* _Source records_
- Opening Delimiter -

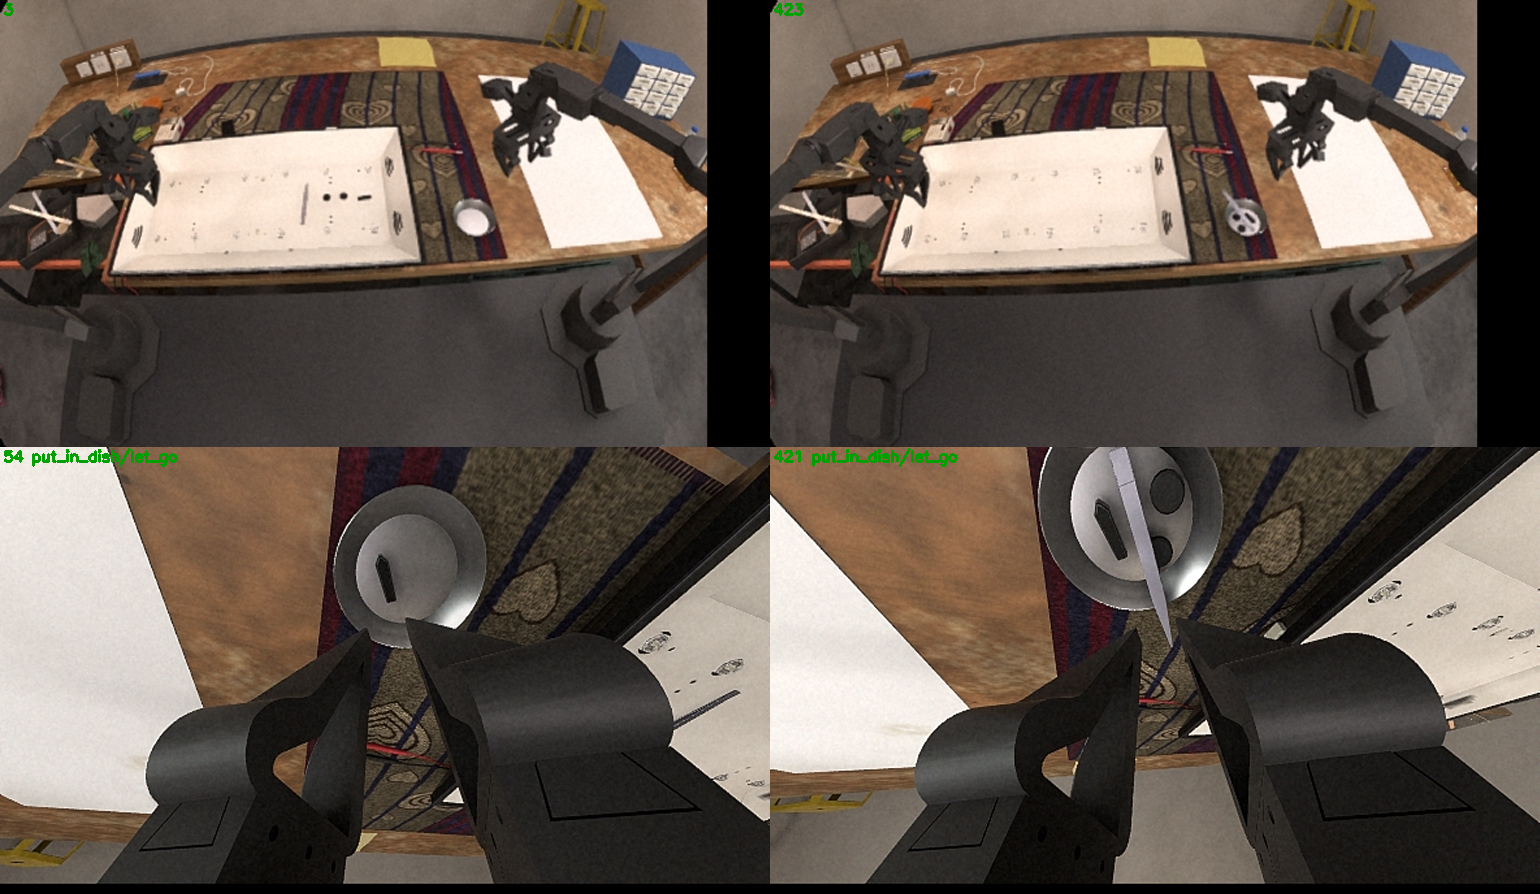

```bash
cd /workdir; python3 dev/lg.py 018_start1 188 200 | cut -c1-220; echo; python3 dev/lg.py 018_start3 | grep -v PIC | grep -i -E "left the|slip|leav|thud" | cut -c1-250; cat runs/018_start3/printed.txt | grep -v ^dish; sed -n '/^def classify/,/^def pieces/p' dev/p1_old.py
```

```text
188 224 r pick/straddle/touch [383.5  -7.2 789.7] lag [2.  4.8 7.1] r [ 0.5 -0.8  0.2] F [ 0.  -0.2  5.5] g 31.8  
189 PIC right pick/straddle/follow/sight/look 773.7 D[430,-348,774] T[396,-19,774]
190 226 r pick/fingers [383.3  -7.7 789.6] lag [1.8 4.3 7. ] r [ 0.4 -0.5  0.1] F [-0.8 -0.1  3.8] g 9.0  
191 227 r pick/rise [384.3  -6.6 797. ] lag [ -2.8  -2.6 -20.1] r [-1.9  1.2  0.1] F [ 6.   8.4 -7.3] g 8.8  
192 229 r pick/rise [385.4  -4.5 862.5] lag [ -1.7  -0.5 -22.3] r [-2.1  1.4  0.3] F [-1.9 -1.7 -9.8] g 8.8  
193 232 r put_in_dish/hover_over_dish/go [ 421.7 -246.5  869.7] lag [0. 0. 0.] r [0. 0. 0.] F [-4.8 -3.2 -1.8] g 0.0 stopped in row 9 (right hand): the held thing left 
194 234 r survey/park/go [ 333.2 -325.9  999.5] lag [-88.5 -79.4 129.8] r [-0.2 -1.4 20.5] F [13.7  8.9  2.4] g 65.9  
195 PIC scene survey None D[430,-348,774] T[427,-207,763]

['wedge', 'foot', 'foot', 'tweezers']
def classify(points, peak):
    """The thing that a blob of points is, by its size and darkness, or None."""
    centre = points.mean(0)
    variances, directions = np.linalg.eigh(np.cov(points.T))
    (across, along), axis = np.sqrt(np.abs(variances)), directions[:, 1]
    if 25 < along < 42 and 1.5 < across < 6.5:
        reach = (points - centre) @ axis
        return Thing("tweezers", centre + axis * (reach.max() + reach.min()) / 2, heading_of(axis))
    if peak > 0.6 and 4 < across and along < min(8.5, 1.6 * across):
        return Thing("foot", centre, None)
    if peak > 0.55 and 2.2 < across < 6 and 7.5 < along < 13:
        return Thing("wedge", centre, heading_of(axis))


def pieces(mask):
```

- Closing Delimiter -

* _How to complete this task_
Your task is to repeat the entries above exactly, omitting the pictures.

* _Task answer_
```bash
cd /workdir; python3 dev/lg.py 018_start1 188 200 | cut -c1-220; echo; python3 dev/lg.py 018_start3 | grep -v PIC | grep -i -E "left the|slip|leav|thud" | cut -c1-250; cat runs/018_start3/printed.txt | grep -v ^dish; sed -n '/^def classify/,/^def pieces/p' dev/p1_old.py
```

```text
188 224 r pick/straddle/touch [383.5  -7.2 789.7] lag [2.  4.8 7.1] r [ 0.5 -0.8  0.2] F [ 0.  -0.2  5.5] g 31.8  
189 PIC right pick/straddle/follow/sight/look 773.7 D[430,-348,774] T[396,-19,774]
190 226 r pick/fingers [383.3  -7.7 789.6] lag [1.8 4.3 7. ] r [ 0.4 -0.5  0.1] F [-0.8 -0.1  3.8] g 9.0  
191 227 r pick/rise [384.3  -6.6 797. ] lag [ -2.8  -2.6 -20.1] r [-1.9  1.2  0.1] F [ 6.   8.4 -7.3] g 8.8  
192 229 r pick/rise [385.4  -4.5 862.5] lag [ -1.7  -0.5 -22.3] r [-2.1  1.4  0.3] F [-1.9 -1.7 -9.8] g 8.8  
193 232 r put_in_dish/hover_over_dish/go [ 421.7 -246.5  869.7] lag [0. 0. 0.] r [0. 0. 0.] F [-4.8 -3.2 -1.8] g 0.0 stopped in row 9 (right hand): the held thing left 
194 234 r survey/park/go [ 333.2 -325.9  999.5] lag [-88.5 -79.4 129.8] r [-0.2 -1.4 20.5] F [13.7  8.9  2.4] g 65.9  
195 PIC scene survey None D[430,-348,774] T[427,-207,763]

['wedge', 'foot', 'foot', 'tweezers']
def classify(points, peak):
    """The thing that a blob of points is, by its size and darkness, or None."""
    centre = points.mean(0)
    variances, directions = np.linalg.eigh(np.cov(points.T))
    (across, along), axis = np.sqrt(np.abs(variances)), directions[:, 1]
    if 25 < along < 42 and 1.5 < across < 6.5:
        reach = (points - centre) @ axis
        return Thing("tweezers", centre + axis * (reach.max() + reach.min()) / 2, heading_of(axis))
    if peak > 0.6 and 4 < across and along < min(8.5, 1.6 * across):
        return Thing("foot", centre, None)
    if peak > 0.55 and 2.2 < across < 6 and 7.5 < along < 13:
        return Thing("wedge", centre, heading_of(axis))


def pieces(mask):
```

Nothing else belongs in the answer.